Month 6: Financial Clean-up and Banking Regulation

Policies Implemented

  • Absorption of Private Debt by the State:

    • The State buys from banks the portfolio of non-performing or uncollectible loans from families and SMEs.
    • 10-year public debt is issued to finance this operation (or part of the trade surplus generated by the tariffs is used).
  • Limit on Bank Profit: It is established by law that the profitability of financial institutions may not exceed 30% per annum on net equity. The surplus must be allocated to productive credit at a subsidised rate or to reserves.

 

Why Month 6 and Not Month 24?

  • Balance sheet clean-up: Families and businesses begin the investment phase without the burden of old debts.
  • Avoids the "Credit Crunch": Banks, cleaned up by the State, can lend again.
  • Narrative coherence: It is a countercyclical technical measure, not a bailout for speculators (because the speculators already left in months 1-5).

 

Social and Business Climate

  • Mortgage or pledge debtors: Total relief. They free up income for consumption or investment.
  • Banks: Accept the profit cap in exchange for having clean balance sheets and systemic stability.
  • State: Takes on a manageable liability, offset by the economic reactivation.

Months 7-8: The Calm After the Storm

Policies Implemented

  • Monitoring of tariff application (Technology enters without obstacles; Textiles are stopped at Customs).
  • First loans in dollars for technology (line to be launched in Month 9).

 

Economic Analysis

Monthly inflation falls drastically:

  • Food: Capped.
  • Technology: Cheap (0% tariff).
  • Services: Rise due to demand, but the real wage remains high.
  • Dollar: Moves in a range of $3,800 - $4,200.

 

Real Purchasing Power

The real wage reaches its historical peak. A typical family with two minimum wages can access a diversified consumption basket, save in pesos to buy technology (cheap), and think about domestic holidays.

Month 9: Credit for Productivity

Policies Implemented

  • Launch of a Line of Credit in Dollars for Technology Acquisition:
    • Rate: 4% per annum.
    • Term: Up to 10 years.
    • Purpose: Machinery, Software, Medical Equipment, Automation (Non-Producible Goods).

 

Key Reasoning (Debate on "Burning Dollars")

  • Criticism: "They will use dollars to import technology that does not export."
  • Model's Response: That technology substitutes future imports. It is preferable to import a machine once (with credit) and produce locally for 10 years, than to import the finished product every year. In both cases, dollars are consumed at the beginning; in one case, you stop consuming them forever; in the other, the bleeding is perpetuated.

 

Sectoral Impact

  • Industrial SMEs: Gain access to unimaginable modernisation. Increase in productivity.
  • Agricultural Sector: Renewal of machinery with soft financing.
  • Health: High-complexity equipment at international prices.

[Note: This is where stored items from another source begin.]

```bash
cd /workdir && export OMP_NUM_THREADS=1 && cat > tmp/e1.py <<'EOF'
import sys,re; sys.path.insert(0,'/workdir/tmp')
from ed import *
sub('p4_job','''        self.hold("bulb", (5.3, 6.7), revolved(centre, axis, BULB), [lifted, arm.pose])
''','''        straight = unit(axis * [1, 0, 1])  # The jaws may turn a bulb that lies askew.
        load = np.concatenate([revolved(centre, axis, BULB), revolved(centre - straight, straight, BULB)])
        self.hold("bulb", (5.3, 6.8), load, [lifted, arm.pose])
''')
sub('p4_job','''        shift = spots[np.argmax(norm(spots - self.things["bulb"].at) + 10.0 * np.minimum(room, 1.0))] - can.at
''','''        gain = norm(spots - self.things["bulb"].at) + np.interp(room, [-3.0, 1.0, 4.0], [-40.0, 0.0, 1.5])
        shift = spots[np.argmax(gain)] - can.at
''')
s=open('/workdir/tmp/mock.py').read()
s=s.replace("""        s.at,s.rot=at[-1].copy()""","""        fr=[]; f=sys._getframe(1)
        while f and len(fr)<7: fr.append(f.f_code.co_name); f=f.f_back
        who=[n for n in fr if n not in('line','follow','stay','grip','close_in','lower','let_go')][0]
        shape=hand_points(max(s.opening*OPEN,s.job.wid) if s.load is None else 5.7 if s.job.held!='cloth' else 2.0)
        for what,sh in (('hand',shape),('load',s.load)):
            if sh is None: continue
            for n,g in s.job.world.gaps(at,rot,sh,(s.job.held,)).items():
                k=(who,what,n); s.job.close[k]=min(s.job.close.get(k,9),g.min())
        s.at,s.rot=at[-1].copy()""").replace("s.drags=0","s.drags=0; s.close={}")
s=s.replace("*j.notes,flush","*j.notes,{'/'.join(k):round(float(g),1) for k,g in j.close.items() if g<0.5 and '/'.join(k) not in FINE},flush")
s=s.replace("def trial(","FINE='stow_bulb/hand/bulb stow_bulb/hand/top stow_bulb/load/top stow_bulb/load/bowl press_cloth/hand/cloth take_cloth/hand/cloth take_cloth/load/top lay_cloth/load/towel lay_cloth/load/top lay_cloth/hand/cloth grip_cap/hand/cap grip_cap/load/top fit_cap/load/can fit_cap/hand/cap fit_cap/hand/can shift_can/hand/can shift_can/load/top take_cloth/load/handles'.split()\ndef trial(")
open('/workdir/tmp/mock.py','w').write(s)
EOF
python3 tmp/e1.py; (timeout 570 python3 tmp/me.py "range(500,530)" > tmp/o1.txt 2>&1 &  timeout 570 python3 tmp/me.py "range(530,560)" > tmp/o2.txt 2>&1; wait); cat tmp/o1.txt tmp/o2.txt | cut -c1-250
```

Months 10-11: Sustained Industrial Growth

General Overview

The economy is operating at full capacity. Unemployment falls to historic lows. Imported "producible" goods have disappeared from the shelves, replaced by national production of increasing quality.

 

Social Climate

  • Industrial workers: Full employment and high wages.
  • Consumers: Less imported variety, but more purchasing power in national goods and technology.
  • National Business Owners: Wide profit margin (costs in pesos controlled, external competition blocked).

Month 12: Investment in Knowledge (R&D and Patents)

Policies Implemented

  • National Innovation Fund: Massive state investment in Universities, CONICET, and technology-based companies.
  • Patent Regime: Tax benefits for the registration of industrial intellectual property in Argentina.
  • Strategic Input Stock: State purchase of electronic and chemical components to guarantee supply for local industry for 24 months.

 

Objective

To move from "Buying Technology" (Month 9) to "Producing Technology". Argentina must generate genuine dollars through the export of royalties, software licences, biotechnology, and engineering services.

Months 13-14: Preparation for the Second Exchange Rate Phase

Situation

The real exchange rate has appreciated slightly due to the fall of the dollar (from $6,000 to $4,000) and residual inflation in services. To maintain export competitiveness and align expectations, an adjustment is prepared.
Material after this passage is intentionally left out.